The eruption which started on 02/04/2020 on the eastern flank of Piton de la Fournaise, around 12:20 local time, continues. The intensity of the volcanic tremor (indicator of the intensity of the eruption) has been relatively stable over the past 12 hours (Figure 1).

Figure 1: Evolution of the RSAM (indicator of the volcanic tremor and the intensity of the eruption) since 02/04/2020 00h UT time (04h local time) on the seismic station DSO located at the top of the volcano. (© OVPF / IPGP).

This morning, at 06:25, the flow front could be estimated at about 1000 m above sea level at the top of the Grandes Slopes, and 3.8 km from the national road, according to visual feedback from the webcam of the ‘OVPF / IPGP located in Piton Cascades (Sainte Rose; Figure 2).

Figure 2: Shots of the eruptive site from the OVPF / IPGP webcam located in Piton Cascades (Sainte Rose) at 5:20 am local time (4:20 am UT on the left) and at (6:25 am UT on the right) (© OVPF / IPGP).

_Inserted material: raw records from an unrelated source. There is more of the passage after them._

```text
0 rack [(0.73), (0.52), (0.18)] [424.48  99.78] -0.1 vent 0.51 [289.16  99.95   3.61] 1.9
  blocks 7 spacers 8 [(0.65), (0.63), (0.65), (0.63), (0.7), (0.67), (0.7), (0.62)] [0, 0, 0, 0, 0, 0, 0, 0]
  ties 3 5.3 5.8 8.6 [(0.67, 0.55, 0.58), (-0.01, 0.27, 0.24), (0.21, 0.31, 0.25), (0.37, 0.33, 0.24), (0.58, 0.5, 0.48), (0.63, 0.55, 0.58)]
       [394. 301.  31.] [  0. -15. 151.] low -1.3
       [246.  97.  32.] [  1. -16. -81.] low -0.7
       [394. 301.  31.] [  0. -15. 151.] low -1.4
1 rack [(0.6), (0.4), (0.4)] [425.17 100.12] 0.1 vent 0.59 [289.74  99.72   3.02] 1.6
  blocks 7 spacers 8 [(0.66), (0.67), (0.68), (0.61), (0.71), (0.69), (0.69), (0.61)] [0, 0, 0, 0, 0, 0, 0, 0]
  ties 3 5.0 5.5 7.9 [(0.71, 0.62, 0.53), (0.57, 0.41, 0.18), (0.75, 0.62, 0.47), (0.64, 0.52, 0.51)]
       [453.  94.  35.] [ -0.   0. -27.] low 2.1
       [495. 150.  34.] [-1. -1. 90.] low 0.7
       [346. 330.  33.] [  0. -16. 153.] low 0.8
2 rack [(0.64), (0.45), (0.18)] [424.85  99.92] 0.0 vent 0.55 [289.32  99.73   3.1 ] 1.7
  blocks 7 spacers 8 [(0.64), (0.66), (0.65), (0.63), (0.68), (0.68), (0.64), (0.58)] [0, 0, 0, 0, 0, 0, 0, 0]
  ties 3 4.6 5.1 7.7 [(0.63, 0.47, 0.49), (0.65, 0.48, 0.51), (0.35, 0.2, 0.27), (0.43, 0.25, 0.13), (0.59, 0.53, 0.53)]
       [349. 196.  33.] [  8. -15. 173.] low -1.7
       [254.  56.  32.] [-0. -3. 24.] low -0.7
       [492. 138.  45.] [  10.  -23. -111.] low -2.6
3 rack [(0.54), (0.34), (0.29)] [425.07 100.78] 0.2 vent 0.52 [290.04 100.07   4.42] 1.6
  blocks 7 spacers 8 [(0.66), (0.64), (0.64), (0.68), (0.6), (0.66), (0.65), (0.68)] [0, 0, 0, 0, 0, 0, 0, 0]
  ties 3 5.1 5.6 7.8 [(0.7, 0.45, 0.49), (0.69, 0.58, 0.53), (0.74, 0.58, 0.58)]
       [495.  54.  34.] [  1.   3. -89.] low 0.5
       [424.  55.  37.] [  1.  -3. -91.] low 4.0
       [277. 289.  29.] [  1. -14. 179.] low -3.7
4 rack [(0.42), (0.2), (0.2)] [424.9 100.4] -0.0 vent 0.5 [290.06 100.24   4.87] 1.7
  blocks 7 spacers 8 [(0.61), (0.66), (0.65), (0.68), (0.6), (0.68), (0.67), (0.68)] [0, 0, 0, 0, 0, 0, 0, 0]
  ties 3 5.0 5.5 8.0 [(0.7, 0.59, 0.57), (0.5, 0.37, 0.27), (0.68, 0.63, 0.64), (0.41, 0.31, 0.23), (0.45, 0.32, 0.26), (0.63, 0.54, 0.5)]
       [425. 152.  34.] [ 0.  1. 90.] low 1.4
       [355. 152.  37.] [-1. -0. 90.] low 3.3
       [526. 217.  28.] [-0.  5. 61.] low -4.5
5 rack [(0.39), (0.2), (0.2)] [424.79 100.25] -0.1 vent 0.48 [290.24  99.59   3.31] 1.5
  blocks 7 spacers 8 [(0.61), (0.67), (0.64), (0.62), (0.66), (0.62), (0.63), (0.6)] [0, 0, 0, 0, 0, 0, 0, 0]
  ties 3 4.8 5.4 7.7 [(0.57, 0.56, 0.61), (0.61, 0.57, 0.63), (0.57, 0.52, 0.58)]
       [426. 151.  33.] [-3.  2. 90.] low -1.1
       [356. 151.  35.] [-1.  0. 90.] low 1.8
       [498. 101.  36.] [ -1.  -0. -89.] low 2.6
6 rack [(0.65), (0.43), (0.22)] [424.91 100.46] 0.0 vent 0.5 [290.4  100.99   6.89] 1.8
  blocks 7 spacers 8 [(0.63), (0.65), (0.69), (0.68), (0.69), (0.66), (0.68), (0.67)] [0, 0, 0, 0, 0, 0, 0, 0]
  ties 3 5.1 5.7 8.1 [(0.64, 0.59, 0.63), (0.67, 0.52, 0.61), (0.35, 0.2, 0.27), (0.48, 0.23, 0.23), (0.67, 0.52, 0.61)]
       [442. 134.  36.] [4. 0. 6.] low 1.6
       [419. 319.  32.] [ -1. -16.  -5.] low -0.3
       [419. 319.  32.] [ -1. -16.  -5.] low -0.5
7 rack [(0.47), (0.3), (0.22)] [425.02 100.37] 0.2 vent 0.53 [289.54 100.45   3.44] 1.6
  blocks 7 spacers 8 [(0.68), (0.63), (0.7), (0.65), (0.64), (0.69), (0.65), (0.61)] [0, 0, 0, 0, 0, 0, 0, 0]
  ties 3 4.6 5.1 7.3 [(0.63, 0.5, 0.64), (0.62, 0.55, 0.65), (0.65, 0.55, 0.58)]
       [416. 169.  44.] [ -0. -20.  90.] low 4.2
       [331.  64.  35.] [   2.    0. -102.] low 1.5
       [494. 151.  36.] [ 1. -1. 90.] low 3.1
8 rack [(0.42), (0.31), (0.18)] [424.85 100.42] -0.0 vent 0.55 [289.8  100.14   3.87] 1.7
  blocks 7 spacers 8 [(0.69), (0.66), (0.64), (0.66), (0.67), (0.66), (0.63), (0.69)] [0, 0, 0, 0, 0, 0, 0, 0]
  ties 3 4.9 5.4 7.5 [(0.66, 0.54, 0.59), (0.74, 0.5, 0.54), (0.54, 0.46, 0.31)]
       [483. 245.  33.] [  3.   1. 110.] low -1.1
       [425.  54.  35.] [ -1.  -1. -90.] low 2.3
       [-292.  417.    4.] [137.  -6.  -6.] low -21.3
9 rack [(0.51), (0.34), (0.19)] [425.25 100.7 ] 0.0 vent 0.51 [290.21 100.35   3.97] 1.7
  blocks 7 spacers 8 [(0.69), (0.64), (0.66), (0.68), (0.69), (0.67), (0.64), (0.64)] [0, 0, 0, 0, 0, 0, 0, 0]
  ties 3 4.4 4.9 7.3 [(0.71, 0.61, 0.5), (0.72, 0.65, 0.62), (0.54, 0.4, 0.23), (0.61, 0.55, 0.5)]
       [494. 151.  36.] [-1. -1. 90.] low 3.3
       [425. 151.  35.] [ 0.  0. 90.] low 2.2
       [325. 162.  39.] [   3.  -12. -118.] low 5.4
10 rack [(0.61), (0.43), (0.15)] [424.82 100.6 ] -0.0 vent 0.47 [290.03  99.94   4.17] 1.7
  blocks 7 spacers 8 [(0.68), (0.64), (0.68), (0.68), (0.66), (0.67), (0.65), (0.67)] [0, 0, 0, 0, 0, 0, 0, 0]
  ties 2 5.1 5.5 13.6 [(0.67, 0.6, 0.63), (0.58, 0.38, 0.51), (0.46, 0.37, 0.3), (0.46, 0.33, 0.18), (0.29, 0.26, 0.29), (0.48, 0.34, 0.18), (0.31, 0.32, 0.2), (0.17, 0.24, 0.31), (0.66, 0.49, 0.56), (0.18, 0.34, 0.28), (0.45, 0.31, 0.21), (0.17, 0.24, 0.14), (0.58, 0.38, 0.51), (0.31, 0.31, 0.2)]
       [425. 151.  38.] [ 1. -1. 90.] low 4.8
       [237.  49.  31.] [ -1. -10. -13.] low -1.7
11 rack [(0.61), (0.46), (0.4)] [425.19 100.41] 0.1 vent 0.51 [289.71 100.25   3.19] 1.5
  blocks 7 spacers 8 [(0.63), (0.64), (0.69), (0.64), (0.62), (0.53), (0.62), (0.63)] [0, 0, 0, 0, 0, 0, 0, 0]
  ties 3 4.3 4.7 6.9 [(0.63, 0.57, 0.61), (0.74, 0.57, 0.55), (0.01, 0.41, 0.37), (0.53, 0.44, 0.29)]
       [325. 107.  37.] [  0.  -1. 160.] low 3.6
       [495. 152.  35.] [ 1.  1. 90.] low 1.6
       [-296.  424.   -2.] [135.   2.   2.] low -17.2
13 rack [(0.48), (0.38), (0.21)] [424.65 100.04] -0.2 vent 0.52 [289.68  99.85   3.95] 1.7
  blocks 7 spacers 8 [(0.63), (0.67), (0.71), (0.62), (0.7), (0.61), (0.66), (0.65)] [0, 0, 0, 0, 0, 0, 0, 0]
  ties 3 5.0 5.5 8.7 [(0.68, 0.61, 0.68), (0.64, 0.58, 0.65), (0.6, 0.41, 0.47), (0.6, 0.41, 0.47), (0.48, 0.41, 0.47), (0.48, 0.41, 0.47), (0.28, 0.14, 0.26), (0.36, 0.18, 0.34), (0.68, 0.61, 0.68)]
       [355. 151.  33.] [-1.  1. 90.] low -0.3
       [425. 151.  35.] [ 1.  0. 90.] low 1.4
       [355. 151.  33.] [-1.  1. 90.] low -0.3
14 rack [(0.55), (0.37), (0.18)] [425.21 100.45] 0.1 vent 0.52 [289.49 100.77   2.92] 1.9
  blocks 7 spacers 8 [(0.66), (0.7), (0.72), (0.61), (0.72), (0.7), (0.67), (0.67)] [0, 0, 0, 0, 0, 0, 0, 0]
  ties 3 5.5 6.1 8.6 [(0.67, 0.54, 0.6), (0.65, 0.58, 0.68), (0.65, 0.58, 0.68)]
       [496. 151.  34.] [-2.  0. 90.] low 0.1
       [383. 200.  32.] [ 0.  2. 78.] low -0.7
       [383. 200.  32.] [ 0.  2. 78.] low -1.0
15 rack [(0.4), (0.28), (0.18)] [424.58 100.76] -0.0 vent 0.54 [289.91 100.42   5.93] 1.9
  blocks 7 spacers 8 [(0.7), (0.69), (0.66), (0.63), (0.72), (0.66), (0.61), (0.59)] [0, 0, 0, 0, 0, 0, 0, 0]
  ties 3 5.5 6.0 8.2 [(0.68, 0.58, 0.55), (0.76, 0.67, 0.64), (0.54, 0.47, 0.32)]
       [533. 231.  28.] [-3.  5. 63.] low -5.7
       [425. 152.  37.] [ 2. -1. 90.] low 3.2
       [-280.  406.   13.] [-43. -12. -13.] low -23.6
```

Since the start of the eruption no significant deformation has been recorded, and 5 superficial volcano-tectonic earthquakes (<2 km deep) have been recorded under the summit craters.
Note that during the lateral magma intrusion towards the eruptive site on April 2, between 8:50 am and 12:20 pm, and following the seismic crisis (8:15 am – 8:51 am), the deformations and seismicity were extremely weak. Lateral propagation was thus done in a fairly « passive » way in an already open environment and extremely weakened by the eruptions of 2019 and the eruption of February 10-16, 2020 which took place in this sector.

The CO2 fluxes in the far field soil (Plaine des Cafres / Plaine des Palmistes sectors) fell between 28/3 and 01/4 before increasing again. This could correspond to an expulsion of superficial magma (superficial reservoir) by a rise of deeper magma.
SO2 air flows have dropped since yesterday. This drop is in agreement with the visual feedback from the eruptive site (Figure 2) which shows weaker activity today.
The estimated surface flows, based on satellite data via the HOTVOLC platform (OPGC – University of Auvergne) are greatly disturbed by the cloud cover around the Piton de la Fournaise. Estimates made since the start of the eruption fluctuate between 2 and 45 m3 / s with an average around 7-10 m3 / s.


Note that during this confinement period, all of the OVPF and IPGP teams remain mobilized to monitor this crisis remotely by telework and rely on a dense network of instrumentation (100 or so permanent sensors). installed on the volcano) whose data arrive in real time on the observatory’s servers.

Source : OVPF.

Read the article

Photos : OVPF , Brieuc Coessens / Reporter-Photographer with his kind permission.

Vidéo : Imazpress.



Hawaii , Kilauea :

19°25’16 » N 155°17’13 » W,
Summit Elevation 4091 ft (1247 m)
Current Volcano Alert Level: NORMAL
Current Aviation Color Code: GREEN

Activity Summary:
Kīlauea Volcano is not erupting. Monitoring data for the month of March show variable but typical rates of seismicity and ground deformation, low rates of sulfur dioxide emissions, and only minor geologic changes since the end of eruptive activity in September 2018.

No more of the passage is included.